Sophie Hunter: English court dismisses EIA challenge in relation to a major ferry terminal
Sophie Hunter
Carson McDowell solicitor Sophie Hunter reviews a recent English court ruling with significance for developers of major infrastructure projects.
In R (on the application of Associated Petroleum Terminals (Immingham) Ltd and Humber Oil Terminals Trustee Ltd) v Secretary of State for Transport [2025] EWHC 1992 (Admin), the English High Court dismissed a judicial review of the Secretary of State for Transport’s decision to grant a Development Consent Order (DCO) for the construction of the new Immingham Eastern ‘Roll-on Roll-off’ Terminal (IERRT).
The Port of Immingham is situated on the Humber Estuary and is the UK’s largest port by tonnage, handling over 50 million tonnes of cargo every year.
A key ground in this case related to the Environmental Impact Assessment Regulations 2017 and the applicability of the Gateshead principle to the Development Consent Order decision-making.
EIA ground of challenge
The claimants argued that the decision to grant the DCO was in breach of the EIA Regulations 2017. It was contended that the developer had failed to undertake a satisfactory EIA, insofar as the assessment failed to consider the navigational safety risks associated with a hypothetical large vessel using the IERRT.
The claimants argued that the Secretary of State had failed to properly consider the potential environmental implications of a large vessel using the IERRT and, in particular, failed to consider the environmental impacts of such a vessel colliding with the neighbouring oil terminal, operated by the claimant.
Throughout the preparation of the environmental statement, the developer used computer-generated simulations to assess the safety of several different vessels navigating the port. However, it was argued that the environmental statement was defective in that it failed to assess the navigability of a hypothetical design vessel (DV), namely the largest vessel that could theoretically use the IERRT given the 240-metre length of the IERRT’s berth.
The Secretary of State determined that she could not assess whether the design vessel could safely use the IERRT as a vessel of the DV size does not currently exist in the real world, and the key navigational characteristics of the DV, such as its propulsion and manoeuvrability, remain unknown.
Instead, the Secretary of State relied on the existing ‘river regime’, namely a set of controls and powers in place throughout the Humber Estuary and Port, including the Humber Harbour Master and the Dock Master, who would scrutinise the design vessel, if and when it was created. The claimant argued this approach was in breach of the EIA Regulations.
Held
The High Court dismissed the challenge, confirming that the environmental statement was adequate. The court emphasised that the assessment of adequacy falls on the decision-maker not the court, unless it is Wednesbury unreasonable.

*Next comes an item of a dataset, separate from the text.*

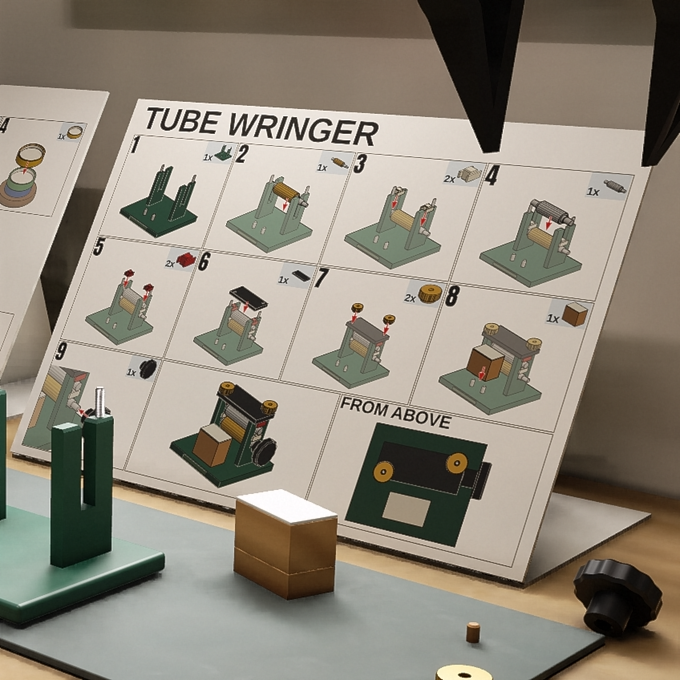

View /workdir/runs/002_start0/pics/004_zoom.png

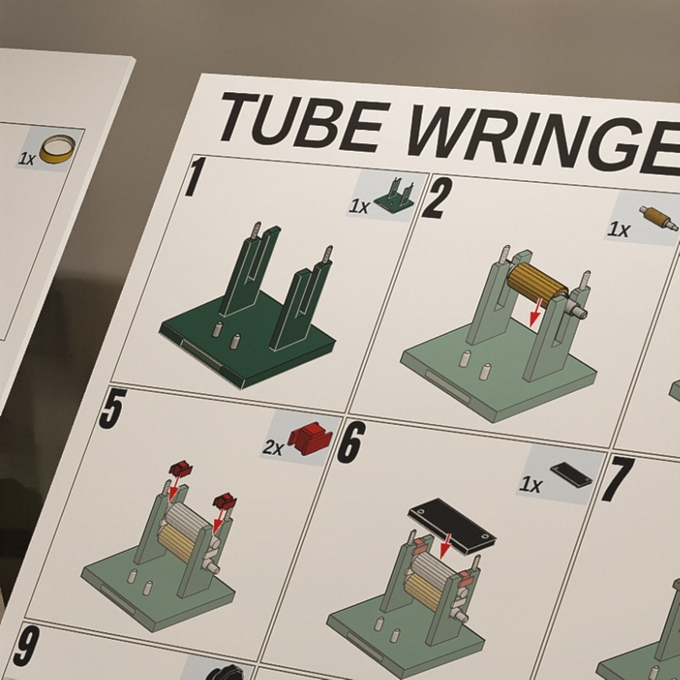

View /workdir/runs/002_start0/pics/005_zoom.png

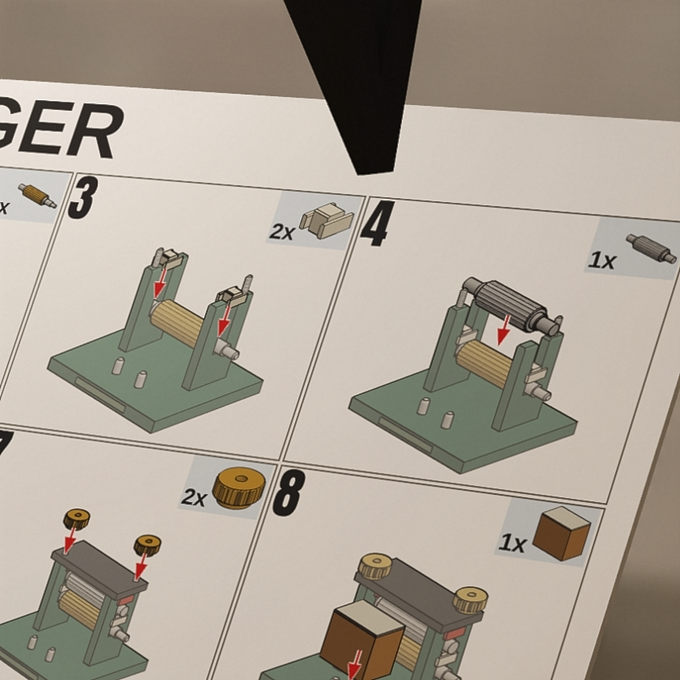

The court reinforced that the environmental statement should incorporate information that is “reasonably required for reaching a reasoned conclusion on the environmental impacts of a development”. This means taking into account current knowledge and methodologies.
The court stated that an Environmental Statement will not be held to be inadequate simply because it does not include an assessment of a hypothetical issue, in this case, a design vessel (the largest vessel the development could theoretically accommodate) that has yet to be developed. This is particularly the case where the information needed to make a meaningful assessment is not available.
With regards to whether the Secretary of State could rely on the river regime to manage any navigational risks that the environmental statement could not, the judge referred to the case of Gateshead MBC v Secretary of State for the Environment [1995] Env. L.R 37. This case established the principle that a planning decision-maker, when assessing the nature and acceptability of a development’s impacts, is entitled to have regard to the competent operation of existing regulatory regimes that deals with those impacts.
In the case at hand, the judge endorsed the decision-maker’s reliance on the ‘river regime’ to manage any navigational risks that the environmental statement could not assess and held that this was appropriate.
Implications
This judgment is of interest to port developers as well as developers of regionally significant/major infrastructure projects and serves as a helpful reminder that the adequacy of an environmental statement is a matter for the decision maker, subject to Wednesbury unreasonableness.
It also confirms that an environmental statement will not be deemed to be inadequate where it has failed to consider a hypothetical scenario, in this case, a design vessel which is not yet in existence.

- Sophie Hunter is a solicitor in the planning and environmental law team at Carson McDowell.